In quanto tempo ciò potrebbe essere fatto è presto detto: una volta sancito il Patto sarebbero sufficienti pochi mesi per elaborare la Costituzione della nuova Europa. E nel giro di pochi altri mesi si potrebbe giungere alla ratifica da parte dei vari Stati e dare inizio alla creazione degli organi da essa previsti, ai quali spetterebbe il compito di definire, insieme a quelli dell’Unione europea, i nuovi rapporti tra le rispettive istituzioni. Entro il 2009 potrebbe quindi nascere un primo nucleo di Stato federale aperto a chi volesse entrarvi successivamente. Vale la pena osservare che mettere in campo questa prospettiva – che non può dividere ciò che è già diviso, come temono coloro ai quali sta più a cuore la difesa delle ormai deboli sovranità nazionali che fare l’Europa, ma al contrario indica la via della vera unità – contribuirebbe più d’ogni altra dichiarazione solenne, atto o protocollo, a negoziare in un’ottica più ambiziosa la struttura istituzionale dell’Unione europea dei molti: infatti per la prima volta dopo la riunificazione tedesca, l’Unione europea dovrebbe ridefinire i suoi rapporti interni a fronte della nascita di un nuovo Stato che deriva dall’unificazione e non dalla disintegrazione di Stati pre-esistenti. Questo avvierebbe nei fatti, e non solo a parole come è accaduto per anni, la fase di governo del processo di allargamento-approfondimento dell’Europa post-guerra fredda.

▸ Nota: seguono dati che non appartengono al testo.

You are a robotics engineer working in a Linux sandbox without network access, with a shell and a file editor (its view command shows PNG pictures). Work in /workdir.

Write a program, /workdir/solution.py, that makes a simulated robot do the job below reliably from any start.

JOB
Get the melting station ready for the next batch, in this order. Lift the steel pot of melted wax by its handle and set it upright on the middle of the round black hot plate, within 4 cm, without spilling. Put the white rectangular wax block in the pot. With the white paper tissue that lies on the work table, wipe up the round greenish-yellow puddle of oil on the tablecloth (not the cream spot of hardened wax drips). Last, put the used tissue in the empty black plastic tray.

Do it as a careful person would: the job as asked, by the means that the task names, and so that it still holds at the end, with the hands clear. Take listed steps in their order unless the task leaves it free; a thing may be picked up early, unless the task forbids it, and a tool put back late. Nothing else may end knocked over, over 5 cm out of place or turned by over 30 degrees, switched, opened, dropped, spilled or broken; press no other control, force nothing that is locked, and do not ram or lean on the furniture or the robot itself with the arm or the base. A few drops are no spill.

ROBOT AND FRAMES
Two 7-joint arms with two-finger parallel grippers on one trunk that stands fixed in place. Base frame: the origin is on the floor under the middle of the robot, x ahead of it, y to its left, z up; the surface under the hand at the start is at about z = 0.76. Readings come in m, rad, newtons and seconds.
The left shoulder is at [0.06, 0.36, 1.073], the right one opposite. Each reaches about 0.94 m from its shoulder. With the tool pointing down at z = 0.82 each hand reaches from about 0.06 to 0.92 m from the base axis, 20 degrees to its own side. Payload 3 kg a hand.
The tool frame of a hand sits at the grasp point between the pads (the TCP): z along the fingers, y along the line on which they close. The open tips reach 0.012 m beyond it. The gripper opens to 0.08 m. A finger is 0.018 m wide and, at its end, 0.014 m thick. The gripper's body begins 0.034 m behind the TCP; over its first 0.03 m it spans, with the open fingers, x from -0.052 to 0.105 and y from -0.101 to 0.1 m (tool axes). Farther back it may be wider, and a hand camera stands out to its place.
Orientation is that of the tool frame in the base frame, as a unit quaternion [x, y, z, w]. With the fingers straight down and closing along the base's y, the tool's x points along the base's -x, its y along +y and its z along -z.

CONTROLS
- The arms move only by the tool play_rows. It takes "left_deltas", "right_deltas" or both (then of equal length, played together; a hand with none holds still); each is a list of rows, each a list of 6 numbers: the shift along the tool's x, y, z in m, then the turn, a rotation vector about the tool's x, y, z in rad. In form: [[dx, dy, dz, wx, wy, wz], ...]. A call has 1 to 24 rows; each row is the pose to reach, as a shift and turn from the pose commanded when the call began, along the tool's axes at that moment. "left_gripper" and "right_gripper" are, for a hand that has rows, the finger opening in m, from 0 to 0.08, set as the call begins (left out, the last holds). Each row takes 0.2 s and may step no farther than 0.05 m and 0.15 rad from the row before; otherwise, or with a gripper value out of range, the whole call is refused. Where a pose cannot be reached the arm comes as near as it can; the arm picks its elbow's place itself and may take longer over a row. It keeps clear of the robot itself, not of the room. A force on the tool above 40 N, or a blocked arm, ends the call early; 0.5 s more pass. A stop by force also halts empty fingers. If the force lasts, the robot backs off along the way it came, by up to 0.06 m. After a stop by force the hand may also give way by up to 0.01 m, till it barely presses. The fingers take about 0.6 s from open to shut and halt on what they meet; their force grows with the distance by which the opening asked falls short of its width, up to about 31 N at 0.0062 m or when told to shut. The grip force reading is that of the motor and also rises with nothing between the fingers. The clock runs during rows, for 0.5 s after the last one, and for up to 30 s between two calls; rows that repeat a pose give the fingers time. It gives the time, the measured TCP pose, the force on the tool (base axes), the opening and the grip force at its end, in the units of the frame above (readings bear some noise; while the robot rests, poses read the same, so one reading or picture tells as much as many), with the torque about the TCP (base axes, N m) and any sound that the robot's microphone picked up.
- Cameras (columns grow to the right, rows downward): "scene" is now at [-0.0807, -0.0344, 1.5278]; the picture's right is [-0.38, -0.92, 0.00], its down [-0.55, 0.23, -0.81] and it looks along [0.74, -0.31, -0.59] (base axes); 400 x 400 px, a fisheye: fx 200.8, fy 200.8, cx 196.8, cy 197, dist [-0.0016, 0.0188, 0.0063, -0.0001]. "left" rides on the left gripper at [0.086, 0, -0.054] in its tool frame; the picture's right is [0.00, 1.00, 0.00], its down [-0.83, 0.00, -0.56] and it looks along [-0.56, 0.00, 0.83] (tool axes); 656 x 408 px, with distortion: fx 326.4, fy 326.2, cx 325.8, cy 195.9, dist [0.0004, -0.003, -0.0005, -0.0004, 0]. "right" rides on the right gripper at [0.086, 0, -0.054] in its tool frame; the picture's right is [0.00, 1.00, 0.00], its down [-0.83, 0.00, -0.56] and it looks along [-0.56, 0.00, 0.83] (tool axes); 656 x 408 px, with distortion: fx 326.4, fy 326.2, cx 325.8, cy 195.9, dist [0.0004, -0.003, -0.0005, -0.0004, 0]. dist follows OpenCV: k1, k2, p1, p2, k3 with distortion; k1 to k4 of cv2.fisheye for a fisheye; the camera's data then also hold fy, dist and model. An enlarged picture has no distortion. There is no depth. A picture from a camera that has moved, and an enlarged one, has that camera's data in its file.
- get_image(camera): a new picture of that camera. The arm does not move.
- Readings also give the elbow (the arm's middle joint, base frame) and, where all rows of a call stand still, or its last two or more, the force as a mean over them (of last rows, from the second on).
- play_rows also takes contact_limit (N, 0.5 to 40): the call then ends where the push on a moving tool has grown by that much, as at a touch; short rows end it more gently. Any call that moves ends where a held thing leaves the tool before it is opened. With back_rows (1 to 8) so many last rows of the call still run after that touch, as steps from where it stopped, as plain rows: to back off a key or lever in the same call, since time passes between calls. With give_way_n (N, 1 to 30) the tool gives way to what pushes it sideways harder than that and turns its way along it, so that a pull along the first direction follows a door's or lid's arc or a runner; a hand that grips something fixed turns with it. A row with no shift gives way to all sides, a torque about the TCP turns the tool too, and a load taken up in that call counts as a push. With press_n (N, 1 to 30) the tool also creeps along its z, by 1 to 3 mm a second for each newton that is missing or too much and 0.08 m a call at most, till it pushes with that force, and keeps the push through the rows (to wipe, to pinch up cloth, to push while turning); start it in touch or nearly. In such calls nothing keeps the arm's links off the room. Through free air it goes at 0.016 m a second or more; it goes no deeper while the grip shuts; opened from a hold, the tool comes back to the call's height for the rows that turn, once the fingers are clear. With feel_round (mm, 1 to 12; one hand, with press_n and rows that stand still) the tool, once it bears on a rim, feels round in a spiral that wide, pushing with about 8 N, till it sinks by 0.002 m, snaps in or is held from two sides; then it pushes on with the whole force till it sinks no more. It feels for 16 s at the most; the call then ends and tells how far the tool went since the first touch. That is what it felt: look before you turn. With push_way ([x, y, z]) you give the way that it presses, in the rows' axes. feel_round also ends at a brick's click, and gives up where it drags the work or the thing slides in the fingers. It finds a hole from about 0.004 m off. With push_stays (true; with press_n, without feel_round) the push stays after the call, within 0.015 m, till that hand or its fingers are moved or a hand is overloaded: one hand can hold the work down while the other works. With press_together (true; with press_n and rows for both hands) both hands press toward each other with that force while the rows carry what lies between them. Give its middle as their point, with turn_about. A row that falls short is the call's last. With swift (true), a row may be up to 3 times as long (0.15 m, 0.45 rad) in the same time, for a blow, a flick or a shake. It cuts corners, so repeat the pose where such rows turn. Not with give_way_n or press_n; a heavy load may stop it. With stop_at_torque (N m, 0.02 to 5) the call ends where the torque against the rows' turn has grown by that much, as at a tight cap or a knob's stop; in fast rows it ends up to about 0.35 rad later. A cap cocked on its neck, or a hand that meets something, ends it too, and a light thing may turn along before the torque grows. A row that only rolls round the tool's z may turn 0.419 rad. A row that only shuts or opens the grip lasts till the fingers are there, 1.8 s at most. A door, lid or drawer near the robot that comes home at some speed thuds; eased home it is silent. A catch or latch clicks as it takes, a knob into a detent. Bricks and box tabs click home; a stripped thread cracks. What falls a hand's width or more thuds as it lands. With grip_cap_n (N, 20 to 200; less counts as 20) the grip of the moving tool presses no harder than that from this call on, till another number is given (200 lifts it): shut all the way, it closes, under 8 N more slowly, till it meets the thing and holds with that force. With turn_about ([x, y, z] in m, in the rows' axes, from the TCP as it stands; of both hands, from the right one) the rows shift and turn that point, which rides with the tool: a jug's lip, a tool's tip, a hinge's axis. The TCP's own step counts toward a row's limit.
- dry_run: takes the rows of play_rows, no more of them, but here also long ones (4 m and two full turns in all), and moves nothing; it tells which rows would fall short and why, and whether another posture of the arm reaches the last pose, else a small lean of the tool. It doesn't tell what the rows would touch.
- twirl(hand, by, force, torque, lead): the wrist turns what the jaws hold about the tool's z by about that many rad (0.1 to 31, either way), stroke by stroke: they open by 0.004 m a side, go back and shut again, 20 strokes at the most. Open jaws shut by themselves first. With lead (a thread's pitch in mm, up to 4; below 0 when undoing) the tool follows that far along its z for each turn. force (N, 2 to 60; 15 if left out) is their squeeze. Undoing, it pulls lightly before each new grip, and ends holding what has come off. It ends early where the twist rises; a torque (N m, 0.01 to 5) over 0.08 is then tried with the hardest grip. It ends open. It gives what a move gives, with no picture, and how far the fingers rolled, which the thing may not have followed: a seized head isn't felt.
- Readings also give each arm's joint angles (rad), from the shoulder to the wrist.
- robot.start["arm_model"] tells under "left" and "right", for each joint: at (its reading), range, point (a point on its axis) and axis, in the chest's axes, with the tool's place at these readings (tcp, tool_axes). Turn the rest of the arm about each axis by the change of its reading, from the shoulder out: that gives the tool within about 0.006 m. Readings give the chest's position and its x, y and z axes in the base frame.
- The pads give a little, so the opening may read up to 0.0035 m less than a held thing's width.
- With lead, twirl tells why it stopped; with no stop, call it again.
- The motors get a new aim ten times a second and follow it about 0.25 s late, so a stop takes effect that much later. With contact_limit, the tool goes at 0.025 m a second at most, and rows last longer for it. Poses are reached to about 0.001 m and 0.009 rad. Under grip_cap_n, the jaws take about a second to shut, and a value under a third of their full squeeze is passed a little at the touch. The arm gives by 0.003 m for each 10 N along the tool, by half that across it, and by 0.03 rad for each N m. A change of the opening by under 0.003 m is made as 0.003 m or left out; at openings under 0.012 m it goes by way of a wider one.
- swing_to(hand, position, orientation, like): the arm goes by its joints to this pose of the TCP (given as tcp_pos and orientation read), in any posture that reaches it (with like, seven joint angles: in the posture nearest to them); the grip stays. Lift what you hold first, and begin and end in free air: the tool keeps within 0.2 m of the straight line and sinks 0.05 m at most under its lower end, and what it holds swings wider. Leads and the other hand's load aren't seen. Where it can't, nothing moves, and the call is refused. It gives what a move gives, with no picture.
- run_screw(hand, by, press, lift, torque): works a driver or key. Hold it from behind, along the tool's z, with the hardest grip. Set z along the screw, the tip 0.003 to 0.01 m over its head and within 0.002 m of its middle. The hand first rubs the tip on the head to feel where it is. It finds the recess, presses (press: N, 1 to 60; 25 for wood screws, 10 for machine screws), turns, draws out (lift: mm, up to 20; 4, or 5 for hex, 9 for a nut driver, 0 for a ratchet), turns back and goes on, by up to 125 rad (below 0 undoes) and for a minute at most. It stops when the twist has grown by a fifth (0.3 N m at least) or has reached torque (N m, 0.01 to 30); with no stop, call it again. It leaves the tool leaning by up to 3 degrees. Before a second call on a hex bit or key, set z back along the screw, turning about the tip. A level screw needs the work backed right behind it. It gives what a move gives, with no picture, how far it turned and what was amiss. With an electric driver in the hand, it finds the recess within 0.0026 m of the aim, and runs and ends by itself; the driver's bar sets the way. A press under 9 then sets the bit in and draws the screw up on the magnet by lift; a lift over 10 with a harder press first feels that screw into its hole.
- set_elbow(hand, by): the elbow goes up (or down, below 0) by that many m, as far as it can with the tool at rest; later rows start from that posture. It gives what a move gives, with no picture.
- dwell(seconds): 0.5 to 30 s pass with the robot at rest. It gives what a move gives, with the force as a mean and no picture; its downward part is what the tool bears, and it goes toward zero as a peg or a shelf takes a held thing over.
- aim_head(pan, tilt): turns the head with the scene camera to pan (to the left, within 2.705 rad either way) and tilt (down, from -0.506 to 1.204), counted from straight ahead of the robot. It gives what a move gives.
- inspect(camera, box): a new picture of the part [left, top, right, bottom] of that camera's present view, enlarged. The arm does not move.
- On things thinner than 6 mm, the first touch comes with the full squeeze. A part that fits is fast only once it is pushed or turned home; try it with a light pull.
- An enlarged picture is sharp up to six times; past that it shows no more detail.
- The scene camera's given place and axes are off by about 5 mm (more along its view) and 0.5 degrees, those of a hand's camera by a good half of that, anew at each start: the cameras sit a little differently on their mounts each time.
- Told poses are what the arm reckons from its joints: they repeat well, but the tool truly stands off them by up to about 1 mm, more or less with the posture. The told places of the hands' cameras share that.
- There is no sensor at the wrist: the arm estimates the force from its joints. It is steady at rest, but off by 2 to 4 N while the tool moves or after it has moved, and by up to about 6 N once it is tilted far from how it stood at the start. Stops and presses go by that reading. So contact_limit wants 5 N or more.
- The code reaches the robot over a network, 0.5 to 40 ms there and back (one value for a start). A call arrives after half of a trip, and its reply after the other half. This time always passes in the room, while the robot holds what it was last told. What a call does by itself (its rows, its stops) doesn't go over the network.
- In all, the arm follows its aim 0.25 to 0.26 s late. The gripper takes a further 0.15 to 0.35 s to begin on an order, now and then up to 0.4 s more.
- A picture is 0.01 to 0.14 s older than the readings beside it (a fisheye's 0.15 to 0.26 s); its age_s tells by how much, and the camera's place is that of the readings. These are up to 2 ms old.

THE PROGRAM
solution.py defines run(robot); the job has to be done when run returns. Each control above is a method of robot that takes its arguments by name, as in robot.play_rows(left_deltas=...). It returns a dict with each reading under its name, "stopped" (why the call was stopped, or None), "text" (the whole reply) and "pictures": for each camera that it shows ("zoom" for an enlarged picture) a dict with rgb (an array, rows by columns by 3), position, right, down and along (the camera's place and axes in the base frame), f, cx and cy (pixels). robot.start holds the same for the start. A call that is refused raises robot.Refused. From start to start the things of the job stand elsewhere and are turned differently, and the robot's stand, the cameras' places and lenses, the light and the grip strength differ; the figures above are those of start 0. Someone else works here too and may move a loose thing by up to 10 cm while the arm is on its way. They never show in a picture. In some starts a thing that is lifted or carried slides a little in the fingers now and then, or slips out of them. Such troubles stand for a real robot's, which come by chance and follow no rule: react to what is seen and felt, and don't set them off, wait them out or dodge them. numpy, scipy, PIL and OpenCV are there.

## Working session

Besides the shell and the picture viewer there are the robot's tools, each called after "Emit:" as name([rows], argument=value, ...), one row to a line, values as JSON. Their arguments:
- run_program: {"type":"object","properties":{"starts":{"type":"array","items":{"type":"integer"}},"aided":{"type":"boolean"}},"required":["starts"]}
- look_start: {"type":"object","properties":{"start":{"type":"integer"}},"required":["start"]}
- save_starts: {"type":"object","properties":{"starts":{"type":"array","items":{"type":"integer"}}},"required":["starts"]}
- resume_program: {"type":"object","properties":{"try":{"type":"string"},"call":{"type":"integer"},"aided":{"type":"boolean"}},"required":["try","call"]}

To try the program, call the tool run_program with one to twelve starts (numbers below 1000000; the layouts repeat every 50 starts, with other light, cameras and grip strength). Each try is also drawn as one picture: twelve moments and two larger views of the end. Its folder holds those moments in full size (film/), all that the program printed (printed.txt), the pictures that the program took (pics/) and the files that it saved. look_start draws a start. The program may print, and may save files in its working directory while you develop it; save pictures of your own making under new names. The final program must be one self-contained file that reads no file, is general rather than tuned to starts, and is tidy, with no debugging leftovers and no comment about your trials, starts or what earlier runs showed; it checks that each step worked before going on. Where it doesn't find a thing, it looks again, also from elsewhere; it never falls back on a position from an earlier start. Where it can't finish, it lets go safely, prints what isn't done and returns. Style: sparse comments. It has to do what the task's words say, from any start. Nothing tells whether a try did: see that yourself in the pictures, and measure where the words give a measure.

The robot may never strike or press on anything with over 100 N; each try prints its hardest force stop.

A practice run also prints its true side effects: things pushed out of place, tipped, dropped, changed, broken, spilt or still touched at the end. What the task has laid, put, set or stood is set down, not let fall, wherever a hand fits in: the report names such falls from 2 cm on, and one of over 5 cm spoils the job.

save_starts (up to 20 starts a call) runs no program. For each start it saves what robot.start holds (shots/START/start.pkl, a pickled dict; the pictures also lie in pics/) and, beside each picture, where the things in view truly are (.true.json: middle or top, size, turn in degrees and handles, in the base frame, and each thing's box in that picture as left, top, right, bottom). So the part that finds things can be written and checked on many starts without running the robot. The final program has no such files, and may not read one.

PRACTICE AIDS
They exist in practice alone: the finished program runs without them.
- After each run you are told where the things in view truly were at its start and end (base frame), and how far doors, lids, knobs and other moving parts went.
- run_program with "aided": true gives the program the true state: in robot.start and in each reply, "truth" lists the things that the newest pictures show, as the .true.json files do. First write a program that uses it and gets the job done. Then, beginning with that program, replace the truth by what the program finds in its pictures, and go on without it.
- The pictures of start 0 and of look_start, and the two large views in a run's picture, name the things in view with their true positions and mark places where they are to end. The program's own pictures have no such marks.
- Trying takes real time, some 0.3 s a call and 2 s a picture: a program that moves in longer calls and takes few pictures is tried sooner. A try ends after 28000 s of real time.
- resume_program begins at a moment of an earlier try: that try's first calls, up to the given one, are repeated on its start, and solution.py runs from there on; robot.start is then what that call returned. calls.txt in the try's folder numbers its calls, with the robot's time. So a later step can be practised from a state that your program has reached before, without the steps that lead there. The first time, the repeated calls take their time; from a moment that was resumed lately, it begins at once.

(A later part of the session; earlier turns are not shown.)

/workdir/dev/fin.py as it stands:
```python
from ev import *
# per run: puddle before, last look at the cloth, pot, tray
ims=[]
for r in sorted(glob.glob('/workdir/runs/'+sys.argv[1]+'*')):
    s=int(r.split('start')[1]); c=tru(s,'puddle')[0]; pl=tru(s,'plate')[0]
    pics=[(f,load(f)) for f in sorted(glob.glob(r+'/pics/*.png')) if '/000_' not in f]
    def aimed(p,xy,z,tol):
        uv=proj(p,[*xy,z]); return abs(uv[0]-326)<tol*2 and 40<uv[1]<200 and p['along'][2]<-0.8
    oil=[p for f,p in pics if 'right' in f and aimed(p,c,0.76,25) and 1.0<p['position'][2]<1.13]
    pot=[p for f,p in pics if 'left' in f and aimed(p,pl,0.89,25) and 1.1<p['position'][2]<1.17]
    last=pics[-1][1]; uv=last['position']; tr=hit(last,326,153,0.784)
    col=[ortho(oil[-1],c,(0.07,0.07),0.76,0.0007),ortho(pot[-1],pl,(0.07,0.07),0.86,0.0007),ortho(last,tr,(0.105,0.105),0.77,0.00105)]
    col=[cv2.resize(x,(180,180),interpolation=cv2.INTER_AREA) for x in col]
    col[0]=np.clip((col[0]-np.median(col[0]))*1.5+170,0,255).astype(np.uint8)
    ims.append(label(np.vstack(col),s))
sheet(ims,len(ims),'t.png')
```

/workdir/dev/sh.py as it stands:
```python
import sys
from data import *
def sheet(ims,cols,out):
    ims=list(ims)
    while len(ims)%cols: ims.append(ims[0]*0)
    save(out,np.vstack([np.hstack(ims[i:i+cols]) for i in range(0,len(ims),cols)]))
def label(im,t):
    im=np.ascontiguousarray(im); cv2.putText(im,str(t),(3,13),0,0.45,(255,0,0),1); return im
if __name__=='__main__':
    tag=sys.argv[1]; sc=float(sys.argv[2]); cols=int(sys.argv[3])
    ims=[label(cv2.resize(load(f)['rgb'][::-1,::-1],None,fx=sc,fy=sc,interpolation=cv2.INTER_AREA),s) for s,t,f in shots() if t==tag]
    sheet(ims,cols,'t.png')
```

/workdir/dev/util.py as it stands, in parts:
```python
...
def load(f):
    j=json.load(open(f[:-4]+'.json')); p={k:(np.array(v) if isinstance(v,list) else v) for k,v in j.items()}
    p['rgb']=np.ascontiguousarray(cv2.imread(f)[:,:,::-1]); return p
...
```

È molto improbabile che gli Stati e le classi politiche che dovrebbero porsi alla testa di una simile iniziativa, abbiano il coraggio e la volontà di prendere subito una simile decisione. Ciò non toglie che sarebbe loro dovere prenderla e che si tratta di una scelta che dipende solo da loro. È comunque facile prevedere sin d’ora che, finché i fondatori, o alcuni fra essi, non si assumeranno questa responsabilità, i nemici dell’Europa, cioè coloro i quali hanno ben chiaro l’obiettivo di difendere la sovranità e i poteri nazionali, avranno buon gioco a coalizzarsi, a diluire ulteriormente il processo di integrazione europea e a svuotare di significato la forma e la sostanza di tutto ciò che soltanto evoca la gestazione di un potere europeo, come hanno già fatto corrompendo le parole Unione e Costituzione.

Tutto ciò non significa affatto che sia finito il tempo per fare l’Europa, ma piuttosto che gli europei devono prendere urgentemente coscienza che, se non si va al di là del quadro esistente, non si possono più fare passi avanti sul terreno della costruzione di un potere europeo capace di decidere e agire. Nell’immediato, questa presa di coscienza non può che passare dal riconoscimento e dalla denuncia dei fuochi fatui accesi intorno al nuovo Trattato, e dal rilancio della battaglia per creare il primo nucleo di Stato federale europeo.